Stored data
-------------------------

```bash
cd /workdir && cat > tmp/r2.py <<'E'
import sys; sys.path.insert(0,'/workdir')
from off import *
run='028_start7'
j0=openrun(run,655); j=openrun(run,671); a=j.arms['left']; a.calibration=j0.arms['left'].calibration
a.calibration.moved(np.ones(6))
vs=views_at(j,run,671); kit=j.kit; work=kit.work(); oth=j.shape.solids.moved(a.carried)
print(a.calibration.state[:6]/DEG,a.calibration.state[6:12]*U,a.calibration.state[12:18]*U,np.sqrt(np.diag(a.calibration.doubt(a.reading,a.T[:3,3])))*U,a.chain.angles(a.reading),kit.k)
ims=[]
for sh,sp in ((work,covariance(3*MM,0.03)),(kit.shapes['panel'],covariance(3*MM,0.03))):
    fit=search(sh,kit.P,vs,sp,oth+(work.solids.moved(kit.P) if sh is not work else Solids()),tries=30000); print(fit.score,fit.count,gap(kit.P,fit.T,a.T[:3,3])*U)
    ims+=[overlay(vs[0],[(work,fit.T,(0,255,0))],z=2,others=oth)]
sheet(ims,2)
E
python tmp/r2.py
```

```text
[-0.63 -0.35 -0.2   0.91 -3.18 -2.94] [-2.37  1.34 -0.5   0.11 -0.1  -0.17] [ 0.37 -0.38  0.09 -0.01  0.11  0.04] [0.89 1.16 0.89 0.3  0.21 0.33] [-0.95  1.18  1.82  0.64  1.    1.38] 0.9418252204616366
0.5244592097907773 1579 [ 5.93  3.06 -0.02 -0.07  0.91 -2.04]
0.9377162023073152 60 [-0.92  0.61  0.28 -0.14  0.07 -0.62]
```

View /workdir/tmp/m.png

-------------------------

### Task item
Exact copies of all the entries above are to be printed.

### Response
```bash
cd /workdir && cat > tmp/r2.py <<'E'
import sys; sys.path.insert(0,'/workdir')
from off import *
run='028_start7'
j0=openrun(run,655); j=openrun(run,671); a=j.arms['left']; a.calibration=j0.arms['left'].calibration
a.calibration.moved(np.ones(6))
vs=views_at(j,run,671); kit=j.kit; work=kit.work(); oth=j.shape.solids.moved(a.carried)
print(a.calibration.state[:6]/DEG,a.calibration.state[6:12]*U,a.calibration.state[12:18]*U,np.sqrt(np.diag(a.calibration.doubt(a.reading,a.T[:3,3])))*U,a.chain.angles(a.reading),kit.k)
ims=[]
for sh,sp in ((work,covariance(3*MM,0.03)),(kit.shapes['panel'],covariance(3*MM,0.03))):
    fit=search(sh,kit.P,vs,sp,oth+(work.solids.moved(kit.P) if sh is not work else Solids()),tries=30000); print(fit.score,fit.count,gap(kit.P,fit.T,a.T[:3,3])*U)
    ims+=[overlay(vs[0],[(work,fit.T,(0,255,0))],z=2,others=oth)]
sheet(ims,2)
E
python tmp/r2.py
```

```text
[-0.63 -0.35 -0.2   0.91 -3.18 -2.94] [-2.37  1.34 -0.5   0.11 -0.1  -0.17] [ 0.37 -0.38  0.09 -0.01  0.11  0.04] [0.89 1.16 0.89 0.3  0.21 0.33] [-0.95  1.18  1.82  0.64  1.    1.38] 0.9418252204616366
0.5244592097907773 1579 [ 5.93  3.06 -0.02 -0.07  0.91 -2.04]
0.9377162023073152 60 [-0.92  0.61  0.28 -0.14  0.07 -0.62]
```

View /workdir/tmp/m.png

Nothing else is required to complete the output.